BTW, dropped the circular saw from the top of a ladder for the umpteenth time. Now, I have to replace the contacts I broke. I guess I could just start wearing it on a chain around my neck, like Flavor-Flav:
Despite the shortcomings mentioned, I’ve found that the Makita 18V Li-ion batteries do charge up fairly quick. Often faster than I discharge one in my drill-driver through steady usage. YMMV.
wait, what? Batteries Plus works on batteries? I have a faulty Ryobi 40v 5mah battery that i’m about to send back for factory reconditioning… by your experience, would this be something better dealt with through Batteries Plus?

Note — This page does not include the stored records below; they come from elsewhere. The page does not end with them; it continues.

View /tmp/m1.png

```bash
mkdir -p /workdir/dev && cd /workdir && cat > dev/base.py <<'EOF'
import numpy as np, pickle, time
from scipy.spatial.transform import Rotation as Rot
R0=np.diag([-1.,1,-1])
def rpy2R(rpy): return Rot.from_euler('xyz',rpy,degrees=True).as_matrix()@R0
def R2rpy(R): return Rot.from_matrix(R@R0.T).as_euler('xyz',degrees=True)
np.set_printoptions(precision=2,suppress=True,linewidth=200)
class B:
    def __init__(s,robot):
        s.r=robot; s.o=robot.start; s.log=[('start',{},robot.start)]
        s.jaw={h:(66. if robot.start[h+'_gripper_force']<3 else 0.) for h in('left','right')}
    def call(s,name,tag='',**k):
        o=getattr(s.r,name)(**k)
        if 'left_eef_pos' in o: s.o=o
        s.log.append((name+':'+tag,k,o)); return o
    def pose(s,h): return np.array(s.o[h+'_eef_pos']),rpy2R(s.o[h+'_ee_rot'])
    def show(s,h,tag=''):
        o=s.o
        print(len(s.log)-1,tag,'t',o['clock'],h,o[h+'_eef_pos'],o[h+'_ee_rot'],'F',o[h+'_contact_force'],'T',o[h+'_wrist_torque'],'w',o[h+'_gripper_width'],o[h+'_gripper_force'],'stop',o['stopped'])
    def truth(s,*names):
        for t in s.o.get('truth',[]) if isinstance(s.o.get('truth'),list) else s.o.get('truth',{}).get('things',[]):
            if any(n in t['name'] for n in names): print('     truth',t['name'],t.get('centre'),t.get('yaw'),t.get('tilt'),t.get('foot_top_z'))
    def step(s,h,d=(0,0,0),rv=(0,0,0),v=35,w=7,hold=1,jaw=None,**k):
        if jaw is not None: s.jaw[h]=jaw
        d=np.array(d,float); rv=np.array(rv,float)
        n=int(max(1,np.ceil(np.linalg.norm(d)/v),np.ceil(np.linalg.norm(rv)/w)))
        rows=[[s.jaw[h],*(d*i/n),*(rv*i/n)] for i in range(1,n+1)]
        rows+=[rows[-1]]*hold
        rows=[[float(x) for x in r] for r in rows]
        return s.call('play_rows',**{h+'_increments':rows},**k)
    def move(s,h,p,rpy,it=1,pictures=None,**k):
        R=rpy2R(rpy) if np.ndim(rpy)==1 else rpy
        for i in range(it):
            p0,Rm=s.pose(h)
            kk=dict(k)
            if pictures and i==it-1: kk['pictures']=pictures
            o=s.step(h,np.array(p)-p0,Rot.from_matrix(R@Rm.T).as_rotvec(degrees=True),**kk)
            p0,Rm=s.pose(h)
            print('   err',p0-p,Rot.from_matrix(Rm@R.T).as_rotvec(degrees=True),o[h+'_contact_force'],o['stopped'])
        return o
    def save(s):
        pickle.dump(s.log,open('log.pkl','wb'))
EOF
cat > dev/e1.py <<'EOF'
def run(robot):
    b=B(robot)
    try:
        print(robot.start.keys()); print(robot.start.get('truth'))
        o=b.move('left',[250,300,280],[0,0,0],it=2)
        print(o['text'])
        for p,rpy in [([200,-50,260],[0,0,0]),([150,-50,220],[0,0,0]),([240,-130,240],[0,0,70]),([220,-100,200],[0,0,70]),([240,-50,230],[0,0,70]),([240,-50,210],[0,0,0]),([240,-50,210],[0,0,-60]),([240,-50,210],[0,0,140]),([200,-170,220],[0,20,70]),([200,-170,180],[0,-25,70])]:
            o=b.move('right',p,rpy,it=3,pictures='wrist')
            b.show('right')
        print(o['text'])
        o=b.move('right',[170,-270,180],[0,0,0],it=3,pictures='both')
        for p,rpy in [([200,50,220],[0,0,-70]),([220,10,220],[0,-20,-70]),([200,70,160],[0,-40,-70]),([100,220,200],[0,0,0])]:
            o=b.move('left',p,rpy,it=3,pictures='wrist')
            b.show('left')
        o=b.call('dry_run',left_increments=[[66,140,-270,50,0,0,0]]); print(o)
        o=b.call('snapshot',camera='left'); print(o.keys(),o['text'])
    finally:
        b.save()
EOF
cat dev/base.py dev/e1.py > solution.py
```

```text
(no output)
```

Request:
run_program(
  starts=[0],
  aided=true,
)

Well…yeah! I dropped it off, picked it up [some time] later, and the only way you could tell it had been re-built was a tiny, tiny smear of gray epoxy, and it ran better than when it was new. Of course, I’m really hard on my stuff, so it’s possible I’d run the original factory pack down too far and too fast, but I wound up looking for that smear of epoxy when I needed a battery pack that I could count on to last away from the home charger. It did cost as much as just buying a new pack, but again - it came back the best one, and I’ve got about 6-7 packs, now.
Once, while trying fruitlessly to pick up a part for my brother’s DeWalt at the official DeWalt parts dealership, I saw the clerks telling all the people waiting in line that only the factory could re-build the battery packs, and that dead packs were worthless, and everyone in line better’d just toss 'em into a big shipping crate already half-full of batteries for ‘recycling’*. The clerk overheard me telling the guy in line ahead of me about Batteries Plus and she gave me the stink-eye and said, “They won’t work right”, and I countered; and surprisingly, she said my part wasn’t in stock and I’d have to wait at least a month. Me:“Oh, I’ll just order it online - it’s faster.” DeWalt Parts Distributor on Mississippi West of Santa Fe Don’t do business there!
*What do YOU think was going to happen to that shipping crate full of dead battery packs? Do you think, like I do, that the DeWalt clerks were getting a core credit for shipping them back to be factory re-built, and then sold as new?